10. Il y a lieu, par suite, d’enjoindre au préfet de la région d’Ile-de-France, préfet de Paris, de prendre en charge Mme A… dans le cadre de l’hébergement d’urgence et d’assurer son accompagnement social, dans un délai de quarante-huit heures à compter de la notification de la présente ordonnance, sans qu’il y ait lieu, à ce stade, d’assortir cette injonction d’une astreinte.
Sur les frais liés au litige :
11. Il y a lieu, dans les circonstances de l’espèce, de mettre à la charge l’Etat la somme de 700 euros à verser à Me Welsch, conseil de Mme A…, en application de l’article L. 761-1 du code de justice administrative et de l’article 37 de la loi du 10 juillet 1991, sous réserve qu’elle renonce à percevoir la part contributive de l’État à l’aide juridictionnelle et sous réserve que Mme A… soit admise au bénéfice de l’aide juridictionnelle à titre définitif. Dans l’hypothèse où Mme A… ne serait pas admise à l’aide juridictionnelle à titre définitif la somme de 700 euros lui sera versée en application de l’article L. 761-1 du code de justice administrative.
O R D O N N E
Article 1er : Mme A… est admise au bénéfice de l’aide juridictionnelle à titre provisoire.

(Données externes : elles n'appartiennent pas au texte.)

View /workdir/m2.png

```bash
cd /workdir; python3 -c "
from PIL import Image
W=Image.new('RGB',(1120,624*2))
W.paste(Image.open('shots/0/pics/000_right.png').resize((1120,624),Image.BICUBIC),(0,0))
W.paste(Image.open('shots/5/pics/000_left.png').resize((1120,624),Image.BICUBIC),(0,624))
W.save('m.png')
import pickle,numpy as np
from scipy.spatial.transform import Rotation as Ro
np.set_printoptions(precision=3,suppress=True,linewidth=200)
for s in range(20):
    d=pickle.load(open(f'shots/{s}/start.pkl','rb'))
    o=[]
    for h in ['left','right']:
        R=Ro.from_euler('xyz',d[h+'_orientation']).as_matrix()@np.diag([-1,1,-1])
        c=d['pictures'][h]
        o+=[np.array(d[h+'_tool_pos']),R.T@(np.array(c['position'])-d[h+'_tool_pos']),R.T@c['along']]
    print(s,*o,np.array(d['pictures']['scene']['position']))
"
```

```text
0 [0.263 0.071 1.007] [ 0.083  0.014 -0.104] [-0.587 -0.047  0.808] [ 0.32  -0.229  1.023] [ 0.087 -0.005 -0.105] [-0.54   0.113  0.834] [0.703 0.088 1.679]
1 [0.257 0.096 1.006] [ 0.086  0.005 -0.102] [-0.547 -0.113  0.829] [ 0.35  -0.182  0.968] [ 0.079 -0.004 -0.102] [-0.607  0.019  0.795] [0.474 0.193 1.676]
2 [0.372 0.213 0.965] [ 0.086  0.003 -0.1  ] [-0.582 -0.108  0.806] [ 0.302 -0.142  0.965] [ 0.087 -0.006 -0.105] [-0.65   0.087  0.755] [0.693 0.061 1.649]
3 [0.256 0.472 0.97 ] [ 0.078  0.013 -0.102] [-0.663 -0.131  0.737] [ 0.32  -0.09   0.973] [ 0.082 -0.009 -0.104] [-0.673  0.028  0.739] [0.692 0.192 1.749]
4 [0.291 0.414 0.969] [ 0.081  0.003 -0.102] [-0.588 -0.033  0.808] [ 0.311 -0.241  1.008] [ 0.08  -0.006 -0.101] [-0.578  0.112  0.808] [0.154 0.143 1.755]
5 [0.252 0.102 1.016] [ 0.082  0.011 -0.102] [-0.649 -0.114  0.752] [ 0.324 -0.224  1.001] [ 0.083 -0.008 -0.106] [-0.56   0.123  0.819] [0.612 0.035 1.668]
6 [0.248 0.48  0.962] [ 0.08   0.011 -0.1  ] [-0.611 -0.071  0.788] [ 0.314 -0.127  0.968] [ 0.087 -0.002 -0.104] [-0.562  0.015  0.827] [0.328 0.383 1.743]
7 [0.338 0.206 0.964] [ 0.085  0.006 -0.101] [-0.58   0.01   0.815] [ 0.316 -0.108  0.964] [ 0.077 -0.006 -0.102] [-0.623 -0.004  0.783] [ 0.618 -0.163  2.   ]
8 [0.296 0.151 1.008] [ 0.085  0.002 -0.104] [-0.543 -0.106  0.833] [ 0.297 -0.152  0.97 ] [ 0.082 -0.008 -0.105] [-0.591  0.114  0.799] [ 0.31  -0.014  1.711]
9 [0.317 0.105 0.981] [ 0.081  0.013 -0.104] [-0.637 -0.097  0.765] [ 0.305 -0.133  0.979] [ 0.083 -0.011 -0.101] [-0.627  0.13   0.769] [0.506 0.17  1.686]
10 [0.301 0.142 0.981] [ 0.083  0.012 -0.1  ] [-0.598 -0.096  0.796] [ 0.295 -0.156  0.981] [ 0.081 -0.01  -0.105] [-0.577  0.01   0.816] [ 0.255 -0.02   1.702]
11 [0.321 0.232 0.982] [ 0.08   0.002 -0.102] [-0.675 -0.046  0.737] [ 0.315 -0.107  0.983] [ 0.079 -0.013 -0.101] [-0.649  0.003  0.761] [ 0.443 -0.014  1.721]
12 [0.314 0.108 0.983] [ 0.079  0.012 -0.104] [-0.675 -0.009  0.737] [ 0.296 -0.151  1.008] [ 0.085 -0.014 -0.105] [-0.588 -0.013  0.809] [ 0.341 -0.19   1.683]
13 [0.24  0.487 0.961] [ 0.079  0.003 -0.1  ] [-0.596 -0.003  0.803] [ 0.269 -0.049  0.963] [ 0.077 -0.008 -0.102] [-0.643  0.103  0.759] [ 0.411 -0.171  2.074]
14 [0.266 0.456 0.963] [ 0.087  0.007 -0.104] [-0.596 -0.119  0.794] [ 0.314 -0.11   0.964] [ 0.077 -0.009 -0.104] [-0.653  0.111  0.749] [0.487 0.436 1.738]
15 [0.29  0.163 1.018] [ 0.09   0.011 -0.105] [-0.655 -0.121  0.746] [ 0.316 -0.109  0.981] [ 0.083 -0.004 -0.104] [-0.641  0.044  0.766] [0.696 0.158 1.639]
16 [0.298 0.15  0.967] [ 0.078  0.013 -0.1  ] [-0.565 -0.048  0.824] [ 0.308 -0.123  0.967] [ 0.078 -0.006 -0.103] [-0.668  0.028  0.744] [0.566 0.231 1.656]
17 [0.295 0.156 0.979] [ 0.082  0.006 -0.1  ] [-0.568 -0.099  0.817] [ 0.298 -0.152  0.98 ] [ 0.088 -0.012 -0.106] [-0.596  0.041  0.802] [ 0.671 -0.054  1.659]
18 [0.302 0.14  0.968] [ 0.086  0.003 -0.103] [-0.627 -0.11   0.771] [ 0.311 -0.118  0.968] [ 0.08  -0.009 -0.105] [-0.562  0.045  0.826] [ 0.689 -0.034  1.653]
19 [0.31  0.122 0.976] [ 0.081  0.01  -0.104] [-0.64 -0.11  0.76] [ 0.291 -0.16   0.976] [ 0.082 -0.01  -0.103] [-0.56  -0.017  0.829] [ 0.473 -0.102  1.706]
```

Article 2 : : Il est enjoint au préfet de la région d’Île-de-France, préfet de Paris de proposer à Mme A… un hébergement d’urgence pouvant l’accueillir et d’assurer son accompagnement social dans un délai de quarante-huit heures à compter de la notification de la présente ordonnance.
Article 3 : Sous réserve de l’admission définitive de Mme A… à l’aide juridictionnelle et sous réserve que Me Welsch renonce à percevoir la somme correspondant à la part contributive de l’Etat, ce dernier versera à Me Welsch une somme de 700 euros en application des dispositions de l’article 37 de la loi du 10 juillet 1991. Dans l’hypothèse où Mme A… ne serait pas admise à l’aide juridictionnelle à titre définitif la somme de 700 euros lui sera versée en application de l’article L. 761-1 du code de justice administrative.
Article 4 : La présente ordonnance sera notifiée à Mme B… A…, à Me Welsch et à la ministre du travail, de la santé et des solidarités.
Copie sera adressée au préfet de la région d’Île-de-France, préfet de Paris.
Fait à Paris le 11 février 2026.
Le juge des référés,
Signé
B. ROHMER
La République mande et ordonne à la ministre du travail, de la santé et des solidarités et des familles en ce qui la concerne et à tous commissaires de justice à ce requis en ce qui concerne les voies de droit commun, contre les parties privées, de pourvoir à l’exécution de la présente décision.